Voor de tweede keer in een paar jaar tijd participeert Leven op Daken in een Green Deal met de overheid. Verschil met toen is dat Leven op Daken nu ook de initiatiefnemer is. Doel is te komen tot landelijke stimuleringsregels voor groene gebruiksdaken. Van belemmering naar stimulans.
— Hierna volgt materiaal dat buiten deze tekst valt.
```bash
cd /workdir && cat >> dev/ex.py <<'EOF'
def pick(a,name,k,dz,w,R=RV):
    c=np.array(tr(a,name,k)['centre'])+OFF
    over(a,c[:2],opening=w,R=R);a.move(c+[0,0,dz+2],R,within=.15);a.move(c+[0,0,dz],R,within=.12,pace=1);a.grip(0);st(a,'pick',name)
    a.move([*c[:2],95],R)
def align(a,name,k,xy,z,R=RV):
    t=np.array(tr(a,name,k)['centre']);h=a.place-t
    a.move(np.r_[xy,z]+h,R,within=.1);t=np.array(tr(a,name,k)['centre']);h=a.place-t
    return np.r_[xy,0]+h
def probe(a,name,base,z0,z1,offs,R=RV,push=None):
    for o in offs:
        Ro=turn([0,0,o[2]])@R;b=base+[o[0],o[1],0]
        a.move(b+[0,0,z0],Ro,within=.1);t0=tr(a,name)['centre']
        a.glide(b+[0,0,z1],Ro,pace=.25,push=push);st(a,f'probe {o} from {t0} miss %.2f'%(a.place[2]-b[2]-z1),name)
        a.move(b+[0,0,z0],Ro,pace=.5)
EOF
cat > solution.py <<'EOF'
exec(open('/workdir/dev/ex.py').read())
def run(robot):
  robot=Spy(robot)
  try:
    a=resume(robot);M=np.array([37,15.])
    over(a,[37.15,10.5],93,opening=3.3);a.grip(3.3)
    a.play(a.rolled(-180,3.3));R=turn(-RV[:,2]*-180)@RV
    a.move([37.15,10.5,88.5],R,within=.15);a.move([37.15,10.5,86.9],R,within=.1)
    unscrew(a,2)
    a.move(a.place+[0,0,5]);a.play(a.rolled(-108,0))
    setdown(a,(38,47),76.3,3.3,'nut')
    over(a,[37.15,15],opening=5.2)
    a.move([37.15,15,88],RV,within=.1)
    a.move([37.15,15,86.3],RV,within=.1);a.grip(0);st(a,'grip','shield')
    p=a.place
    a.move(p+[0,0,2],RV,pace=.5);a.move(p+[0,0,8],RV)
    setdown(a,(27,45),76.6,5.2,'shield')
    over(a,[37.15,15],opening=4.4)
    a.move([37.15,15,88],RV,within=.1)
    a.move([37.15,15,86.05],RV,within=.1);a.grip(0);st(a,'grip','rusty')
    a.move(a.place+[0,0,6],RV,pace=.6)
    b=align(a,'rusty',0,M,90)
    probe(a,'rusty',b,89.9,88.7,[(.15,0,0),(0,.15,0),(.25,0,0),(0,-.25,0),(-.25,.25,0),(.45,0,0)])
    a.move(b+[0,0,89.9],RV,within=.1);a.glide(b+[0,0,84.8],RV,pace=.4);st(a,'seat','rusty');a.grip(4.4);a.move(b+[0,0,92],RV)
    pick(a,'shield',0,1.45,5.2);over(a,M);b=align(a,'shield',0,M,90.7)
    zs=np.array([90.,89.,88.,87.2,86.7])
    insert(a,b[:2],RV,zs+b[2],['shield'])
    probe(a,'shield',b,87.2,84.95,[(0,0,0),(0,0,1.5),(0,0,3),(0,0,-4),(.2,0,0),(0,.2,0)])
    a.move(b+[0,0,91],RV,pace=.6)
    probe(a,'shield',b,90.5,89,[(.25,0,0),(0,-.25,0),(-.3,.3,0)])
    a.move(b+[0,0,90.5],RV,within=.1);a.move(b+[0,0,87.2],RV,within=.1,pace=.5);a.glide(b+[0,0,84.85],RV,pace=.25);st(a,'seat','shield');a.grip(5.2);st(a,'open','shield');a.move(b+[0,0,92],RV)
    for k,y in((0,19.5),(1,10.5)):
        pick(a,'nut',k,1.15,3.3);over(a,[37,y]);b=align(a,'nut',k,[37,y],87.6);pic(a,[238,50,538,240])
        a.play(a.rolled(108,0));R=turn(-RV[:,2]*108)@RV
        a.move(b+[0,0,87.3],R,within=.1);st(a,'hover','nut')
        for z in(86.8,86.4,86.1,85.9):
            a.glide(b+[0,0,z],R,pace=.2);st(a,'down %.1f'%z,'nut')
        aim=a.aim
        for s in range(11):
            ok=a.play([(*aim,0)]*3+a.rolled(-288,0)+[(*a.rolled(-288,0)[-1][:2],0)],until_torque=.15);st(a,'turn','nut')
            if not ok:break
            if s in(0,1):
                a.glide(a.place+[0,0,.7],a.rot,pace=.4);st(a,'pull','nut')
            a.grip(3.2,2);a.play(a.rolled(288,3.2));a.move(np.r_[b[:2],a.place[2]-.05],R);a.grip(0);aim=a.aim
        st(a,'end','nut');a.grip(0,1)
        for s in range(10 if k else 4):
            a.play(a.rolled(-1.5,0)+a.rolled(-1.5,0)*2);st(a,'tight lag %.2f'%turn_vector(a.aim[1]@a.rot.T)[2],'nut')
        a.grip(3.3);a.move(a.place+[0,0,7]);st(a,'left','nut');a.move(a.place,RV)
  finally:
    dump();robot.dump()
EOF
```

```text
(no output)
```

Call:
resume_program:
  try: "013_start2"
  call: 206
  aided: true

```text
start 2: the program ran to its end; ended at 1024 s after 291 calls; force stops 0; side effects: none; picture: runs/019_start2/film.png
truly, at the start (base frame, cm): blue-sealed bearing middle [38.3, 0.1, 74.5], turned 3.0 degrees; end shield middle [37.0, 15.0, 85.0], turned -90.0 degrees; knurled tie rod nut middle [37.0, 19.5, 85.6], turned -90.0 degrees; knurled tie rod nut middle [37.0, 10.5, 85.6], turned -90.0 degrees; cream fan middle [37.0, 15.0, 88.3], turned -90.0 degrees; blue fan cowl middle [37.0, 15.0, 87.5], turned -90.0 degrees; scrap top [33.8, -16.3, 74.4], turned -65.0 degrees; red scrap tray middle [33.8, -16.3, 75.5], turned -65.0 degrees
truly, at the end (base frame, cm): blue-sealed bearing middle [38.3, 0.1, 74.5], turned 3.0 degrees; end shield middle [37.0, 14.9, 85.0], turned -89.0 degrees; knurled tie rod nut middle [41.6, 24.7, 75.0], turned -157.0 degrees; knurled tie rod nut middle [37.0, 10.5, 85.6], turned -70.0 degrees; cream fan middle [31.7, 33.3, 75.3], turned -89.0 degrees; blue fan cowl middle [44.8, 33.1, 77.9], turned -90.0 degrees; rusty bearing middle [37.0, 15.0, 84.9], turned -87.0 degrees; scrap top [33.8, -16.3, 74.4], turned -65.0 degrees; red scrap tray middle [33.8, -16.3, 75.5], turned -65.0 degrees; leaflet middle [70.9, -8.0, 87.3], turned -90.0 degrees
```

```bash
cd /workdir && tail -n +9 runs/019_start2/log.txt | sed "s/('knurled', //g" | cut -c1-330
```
Een waargebeurd voorbeeld: een hoteleigenaar bouwt een nieuw hotel en wil het platte dak aanwenden als groen gebruiksdak. Nee, zegt de gemeente, want dat betekent dat het dak eigenlijk een extra verdieping wordt waar mensen komen. En dat mag niet, want dan wordt het gebouw hoger dan is toegestaan. De hoteleigenaar mag wél een gebruiksdak aanleggen als hij het gebouw als geheel één verdieping lager maakt. “Dat doet die man natuurlijk niet”, zegt directeur Erik Steegman van Leven op Daken. “Want dat betekent dat hij minder hotelkamers krijgt en dat kost hem geld. Dat zal iedereen begrijpen. Maar wat ik niét begrijp, is waarom die gemeente zich zo star opstelt. Die zou juist moeten toejuichen dat er een groendak op dat hotel komt. Misschien ten overvloede, maar ik zeg het toch nog maar een keer: groendaken verbeteren de leefbaarheid in een gebied, ze vangen CO2 en fijnstof af én ze bufferen regenwater. Groendaken zouden in plaats van belemmerd juist gestimuleerd moeten worden.”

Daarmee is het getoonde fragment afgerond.